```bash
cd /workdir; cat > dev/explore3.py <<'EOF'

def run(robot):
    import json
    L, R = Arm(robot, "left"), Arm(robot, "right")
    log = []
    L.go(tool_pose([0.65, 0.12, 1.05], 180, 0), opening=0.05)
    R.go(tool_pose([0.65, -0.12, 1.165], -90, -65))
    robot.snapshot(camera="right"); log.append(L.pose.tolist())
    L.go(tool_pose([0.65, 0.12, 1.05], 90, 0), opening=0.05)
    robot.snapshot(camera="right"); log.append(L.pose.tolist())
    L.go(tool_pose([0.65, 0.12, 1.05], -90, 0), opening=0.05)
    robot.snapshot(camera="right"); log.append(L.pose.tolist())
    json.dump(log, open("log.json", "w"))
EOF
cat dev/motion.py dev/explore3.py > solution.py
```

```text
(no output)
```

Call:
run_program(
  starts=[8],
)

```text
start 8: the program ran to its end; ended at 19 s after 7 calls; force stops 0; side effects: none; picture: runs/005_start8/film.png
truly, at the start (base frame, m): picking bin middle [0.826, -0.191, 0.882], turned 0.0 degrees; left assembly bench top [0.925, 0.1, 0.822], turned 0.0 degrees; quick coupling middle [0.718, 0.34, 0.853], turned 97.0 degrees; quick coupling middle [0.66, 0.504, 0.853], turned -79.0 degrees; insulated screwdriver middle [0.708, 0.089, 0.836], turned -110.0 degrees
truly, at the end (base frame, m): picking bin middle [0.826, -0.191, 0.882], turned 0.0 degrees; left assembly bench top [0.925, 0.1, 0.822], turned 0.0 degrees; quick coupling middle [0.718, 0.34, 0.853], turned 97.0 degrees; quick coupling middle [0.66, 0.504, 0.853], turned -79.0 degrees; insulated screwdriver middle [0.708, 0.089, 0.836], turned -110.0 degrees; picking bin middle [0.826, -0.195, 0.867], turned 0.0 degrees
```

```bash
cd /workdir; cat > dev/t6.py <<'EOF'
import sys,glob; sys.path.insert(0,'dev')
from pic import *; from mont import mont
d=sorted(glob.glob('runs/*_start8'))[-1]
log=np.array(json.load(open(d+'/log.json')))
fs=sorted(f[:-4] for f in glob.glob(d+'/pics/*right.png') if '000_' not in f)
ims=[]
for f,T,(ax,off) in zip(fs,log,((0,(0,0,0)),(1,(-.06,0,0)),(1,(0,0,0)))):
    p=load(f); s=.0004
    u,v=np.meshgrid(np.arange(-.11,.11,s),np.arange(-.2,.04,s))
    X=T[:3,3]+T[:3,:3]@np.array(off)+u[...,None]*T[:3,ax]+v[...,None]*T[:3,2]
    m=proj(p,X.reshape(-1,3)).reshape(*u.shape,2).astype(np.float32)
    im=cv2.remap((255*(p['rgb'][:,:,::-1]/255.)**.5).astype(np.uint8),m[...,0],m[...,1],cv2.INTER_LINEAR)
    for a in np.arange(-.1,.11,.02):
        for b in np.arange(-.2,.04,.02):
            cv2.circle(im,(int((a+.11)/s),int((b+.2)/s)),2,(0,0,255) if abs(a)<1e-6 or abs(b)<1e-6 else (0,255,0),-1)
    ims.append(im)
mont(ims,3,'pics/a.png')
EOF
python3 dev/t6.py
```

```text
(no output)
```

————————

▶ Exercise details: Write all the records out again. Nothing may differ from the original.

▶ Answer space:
```bash
cd /workdir; cat > dev/explore3.py <<'EOF'

def run(robot):
    import json
    L, R = Arm(robot, "left"), Arm(robot, "right")
    log = []
    L.go(tool_pose([0.65, 0.12, 1.05], 180, 0), opening=0.05)
    R.go(tool_pose([0.65, -0.12, 1.165], -90, -65))
    robot.snapshot(camera="right"); log.append(L.pose.tolist())
    L.go(tool_pose([0.65, 0.12, 1.05], 90, 0), opening=0.05)
    robot.snapshot(camera="right"); log.append(L.pose.tolist())
    L.go(tool_pose([0.65, 0.12, 1.05], -90, 0), opening=0.05)
    robot.snapshot(camera="right"); log.append(L.pose.tolist())
    json.dump(log, open("log.json", "w"))
EOF
cat dev/motion.py dev/explore3.py > solution.py
```

```text
(no output)
```

Call:
run_program(
  starts=[8],
)

```text
start 8: the program ran to its end; ended at 19 s after 7 calls; force stops 0; side effects: none; picture: runs/005_start8/film.png
truly, at the start (base frame, m): picking bin middle [0.826, -0.191, 0.882], turned 0.0 degrees; left assembly bench top [0.925, 0.1, 0.822], turned 0.0 degrees; quick coupling middle [0.718, 0.34, 0.853], turned 97.0 degrees; quick coupling middle [0.66, 0.504, 0.853], turned -79.0 degrees; insulated screwdriver middle [0.708, 0.089, 0.836], turned -110.0 degrees
truly, at the end (base frame, m): picking bin middle [0.826, -0.191, 0.882], turned 0.0 degrees; left assembly bench top [0.925, 0.1, 0.822], turned 0.0 degrees; quick coupling middle [0.718, 0.34, 0.853], turned 97.0 degrees; quick coupling middle [0.66, 0.504, 0.853], turned -79.0 degrees; insulated screwdriver middle [0.708, 0.089, 0.836], turned -110.0 degrees; picking bin middle [0.826, -0.195, 0.867], turned 0.0 degrees
```

```bash
cd /workdir; cat > dev/t6.py <<'EOF'
import sys,glob; sys.path.insert(0,'dev')
from pic import *; from mont import mont
d=sorted(glob.glob('runs/*_start8'))[-1]
log=np.array(json.load(open(d+'/log.json')))
fs=sorted(f[:-4] for f in glob.glob(d+'/pics/*right.png') if '000_' not in f)
ims=[]
for f,T,(ax,off) in zip(fs,log,((0,(0,0,0)),(1,(-.06,0,0)),(1,(0,0,0)))):
    p=load(f); s=.0004
    u,v=np.meshgrid(np.arange(-.11,.11,s),np.arange(-.2,.04,s))
    X=T[:3,3]+T[:3,:3]@np.array(off)+u[...,None]*T[:3,ax]+v[...,None]*T[:3,2]
    m=proj(p,X.reshape(-1,3)).reshape(*u.shape,2).astype(np.float32)
    im=cv2.remap((255*(p['rgb'][:,:,::-1]/255.)**.5).astype(np.uint8),m[...,0],m[...,1],cv2.INTER_LINEAR)
    for a in np.arange(-.1,.11,.02):
        for b in np.arange(-.2,.04,.02):
            cv2.circle(im,(int((a+.11)/s),int((b+.2)/s)),2,(0,0,255) if abs(a)<1e-6 or abs(b)<1e-6 else (0,255,0),-1)
    ims.append(im)
mont(ims,3,'pics/a.png')
EOF
python3 dev/t6.py
```

```text
(no output)
```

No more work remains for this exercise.